Когда мои домашние немного оправились от страха, они захотели узнать причину длительного моего отсутствия; описав им подробно мои приключения, я затем осторожно стал подводить разговор к возвращению нашей заблудшей овечки. Как ни убог был дом наш, я хотел, чтобы она была принята в нем с совершенным радушием, – только что постигшее нас бедствие, притупив и смирив присущую жене гордость, в большой мере облегчило мою задачу. Боль в руке была так велика, что я не в состоянии был отправиться за бедной моей девочкой сам и послал вместо себя сына с дочерью, которые вскоре привели несчастную беглянку; у нее недоставало духу поднять глаза на мать несмотря на все мои увещевания, та не могла сразу полностью простить ее; ибо женщина всегда живее чувствует вину другой женщины, чем мужчина.

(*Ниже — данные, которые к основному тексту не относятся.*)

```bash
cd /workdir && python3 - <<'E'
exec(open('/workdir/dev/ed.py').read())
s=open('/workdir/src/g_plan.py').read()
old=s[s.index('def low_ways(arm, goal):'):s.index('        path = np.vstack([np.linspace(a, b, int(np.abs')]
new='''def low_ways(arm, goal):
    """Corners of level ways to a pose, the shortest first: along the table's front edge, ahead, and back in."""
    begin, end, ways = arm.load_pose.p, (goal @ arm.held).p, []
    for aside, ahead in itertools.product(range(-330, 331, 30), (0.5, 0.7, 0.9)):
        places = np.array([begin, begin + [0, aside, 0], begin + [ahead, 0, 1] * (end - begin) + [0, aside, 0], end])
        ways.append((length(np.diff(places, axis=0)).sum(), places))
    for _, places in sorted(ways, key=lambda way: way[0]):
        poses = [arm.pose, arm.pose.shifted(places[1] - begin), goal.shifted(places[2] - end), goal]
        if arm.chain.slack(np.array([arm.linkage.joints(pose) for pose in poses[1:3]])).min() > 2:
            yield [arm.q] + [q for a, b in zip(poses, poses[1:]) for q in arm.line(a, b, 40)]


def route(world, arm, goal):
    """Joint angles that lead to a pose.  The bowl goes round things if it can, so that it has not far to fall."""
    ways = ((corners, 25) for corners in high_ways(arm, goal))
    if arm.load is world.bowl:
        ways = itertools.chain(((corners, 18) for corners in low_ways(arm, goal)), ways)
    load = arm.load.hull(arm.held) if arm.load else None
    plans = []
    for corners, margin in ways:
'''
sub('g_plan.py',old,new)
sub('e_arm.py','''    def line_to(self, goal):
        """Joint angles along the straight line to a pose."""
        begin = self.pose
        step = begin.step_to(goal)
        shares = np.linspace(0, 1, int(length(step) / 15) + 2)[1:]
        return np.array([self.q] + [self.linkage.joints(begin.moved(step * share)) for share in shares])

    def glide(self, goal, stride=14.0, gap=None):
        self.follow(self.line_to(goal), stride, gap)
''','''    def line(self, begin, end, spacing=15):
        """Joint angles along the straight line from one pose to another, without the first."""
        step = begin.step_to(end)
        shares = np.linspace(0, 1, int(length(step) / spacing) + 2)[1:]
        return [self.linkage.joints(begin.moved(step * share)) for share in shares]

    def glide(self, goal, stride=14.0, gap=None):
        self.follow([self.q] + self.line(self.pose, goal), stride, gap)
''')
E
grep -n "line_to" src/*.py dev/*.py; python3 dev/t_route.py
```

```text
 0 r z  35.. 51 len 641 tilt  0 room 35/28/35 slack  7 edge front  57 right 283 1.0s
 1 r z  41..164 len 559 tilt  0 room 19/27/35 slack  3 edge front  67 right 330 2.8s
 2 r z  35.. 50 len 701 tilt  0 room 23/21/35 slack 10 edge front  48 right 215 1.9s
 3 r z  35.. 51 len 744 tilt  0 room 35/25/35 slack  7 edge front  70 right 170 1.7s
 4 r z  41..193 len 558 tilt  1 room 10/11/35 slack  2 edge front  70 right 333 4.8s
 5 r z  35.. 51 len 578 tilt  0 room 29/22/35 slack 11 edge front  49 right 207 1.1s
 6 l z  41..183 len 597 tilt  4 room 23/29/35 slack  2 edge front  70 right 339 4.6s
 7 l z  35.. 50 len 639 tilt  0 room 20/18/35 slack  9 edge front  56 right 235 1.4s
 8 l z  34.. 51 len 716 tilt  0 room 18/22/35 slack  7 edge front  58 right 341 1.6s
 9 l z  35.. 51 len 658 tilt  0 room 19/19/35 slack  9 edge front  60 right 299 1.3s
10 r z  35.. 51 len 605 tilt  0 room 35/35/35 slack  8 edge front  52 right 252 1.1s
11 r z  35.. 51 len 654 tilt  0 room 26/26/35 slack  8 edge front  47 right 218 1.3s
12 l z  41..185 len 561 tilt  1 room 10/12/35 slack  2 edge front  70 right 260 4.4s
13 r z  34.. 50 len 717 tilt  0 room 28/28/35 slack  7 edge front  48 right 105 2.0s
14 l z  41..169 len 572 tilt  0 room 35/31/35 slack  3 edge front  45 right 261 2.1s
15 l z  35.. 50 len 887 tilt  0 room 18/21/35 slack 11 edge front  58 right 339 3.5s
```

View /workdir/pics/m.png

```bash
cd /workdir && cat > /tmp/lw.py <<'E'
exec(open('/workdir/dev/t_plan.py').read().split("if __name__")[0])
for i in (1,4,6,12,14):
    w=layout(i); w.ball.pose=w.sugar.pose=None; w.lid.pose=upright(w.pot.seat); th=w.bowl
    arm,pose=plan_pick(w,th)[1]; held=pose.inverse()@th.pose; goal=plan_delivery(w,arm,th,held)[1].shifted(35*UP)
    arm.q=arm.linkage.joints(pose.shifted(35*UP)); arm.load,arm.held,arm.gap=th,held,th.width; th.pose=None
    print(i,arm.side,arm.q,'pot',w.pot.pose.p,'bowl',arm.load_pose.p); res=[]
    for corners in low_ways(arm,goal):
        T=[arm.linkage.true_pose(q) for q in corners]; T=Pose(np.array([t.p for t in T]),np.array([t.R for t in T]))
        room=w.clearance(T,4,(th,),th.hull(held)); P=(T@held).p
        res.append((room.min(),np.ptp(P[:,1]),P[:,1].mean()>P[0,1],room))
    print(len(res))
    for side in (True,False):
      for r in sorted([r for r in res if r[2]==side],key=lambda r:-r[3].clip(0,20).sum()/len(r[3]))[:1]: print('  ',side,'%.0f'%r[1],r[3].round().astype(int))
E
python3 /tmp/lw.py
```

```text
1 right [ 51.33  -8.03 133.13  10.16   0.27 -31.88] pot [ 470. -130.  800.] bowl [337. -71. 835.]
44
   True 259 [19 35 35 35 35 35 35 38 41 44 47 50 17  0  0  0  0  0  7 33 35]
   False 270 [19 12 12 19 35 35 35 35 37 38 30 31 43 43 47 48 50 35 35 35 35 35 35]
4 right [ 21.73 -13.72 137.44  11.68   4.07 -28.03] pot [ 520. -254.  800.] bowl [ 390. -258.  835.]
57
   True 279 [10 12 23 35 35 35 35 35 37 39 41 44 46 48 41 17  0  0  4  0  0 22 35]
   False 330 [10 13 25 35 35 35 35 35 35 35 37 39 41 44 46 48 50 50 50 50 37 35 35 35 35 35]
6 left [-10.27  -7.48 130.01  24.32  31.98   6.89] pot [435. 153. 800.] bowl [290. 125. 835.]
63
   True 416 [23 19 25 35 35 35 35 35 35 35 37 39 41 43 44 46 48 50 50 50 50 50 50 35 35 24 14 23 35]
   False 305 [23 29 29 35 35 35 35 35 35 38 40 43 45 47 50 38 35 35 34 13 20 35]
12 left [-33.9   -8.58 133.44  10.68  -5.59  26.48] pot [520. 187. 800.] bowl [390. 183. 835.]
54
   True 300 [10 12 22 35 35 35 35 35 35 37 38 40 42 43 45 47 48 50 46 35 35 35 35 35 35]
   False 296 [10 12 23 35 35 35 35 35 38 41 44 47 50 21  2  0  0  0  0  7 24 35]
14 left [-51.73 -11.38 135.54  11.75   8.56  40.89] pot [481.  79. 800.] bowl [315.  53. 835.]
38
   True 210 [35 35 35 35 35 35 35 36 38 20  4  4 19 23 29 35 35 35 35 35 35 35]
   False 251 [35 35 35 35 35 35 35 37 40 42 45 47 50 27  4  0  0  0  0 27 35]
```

– Увы, сударыня, – воскликнула мать, – после великолепия, к которому вы привыкли, наша лачуга покажется вам слишком убогой! Дочь моя Софья и я не сумеем принять подобающим образом особу, которая привыкла вращаться в высшем свете. Да, мисс Ливви, нам с твоим бедным отцом много чего пришлось выстрадать; ну, да простит тебя небо!
С бледным лицом и дрожа всем телом, не в силах ни плакать, ни вымолвить слова в ответ, стояла моя бедняжка во время этой приветственной речи; но я не мог оставаться немым свидетелем ее муки, и поэтому, вложив в свой голос и манеру ту суровость, которая всякий раз вызывала беспрекословное повиновение, я сказал:
– Слушай, женщина, и запомни мои слова раз и навсегда: я привел бедную заблудшую скиталицу, и для того, чтобы она возвратилась на стезю долга, нужно, чтобы и мы возвратили ей свою любовь; для нас наступила пора суровых житейских испытаний, так не станем умножать свои невзгоды раздорами. Если мы будем жить друг с другом в ладу, если мир и согласие поселятся между нами, мы будем жить хорошо, ибо наш семейный круг достаточно обширен, и мы можем не обращать внимания на злоречие, находя нравственную опору друг в друге. Всем кающимся обещано небесное милосердие, будем же и мы следовать высокому примеру. Мы ведь знаем, что не столь угодны небу девяносто девять праведников, сколь один раскаявшийся грешник[61]61
Парафраз евангельского текста (от Луки, XV, 7).
[Закрыть]; и это справедливо: легче сотворить сотню добрых дел, чем остановиться тому, кто уже устремился вниз и почти уже обрек свою душу на гибель.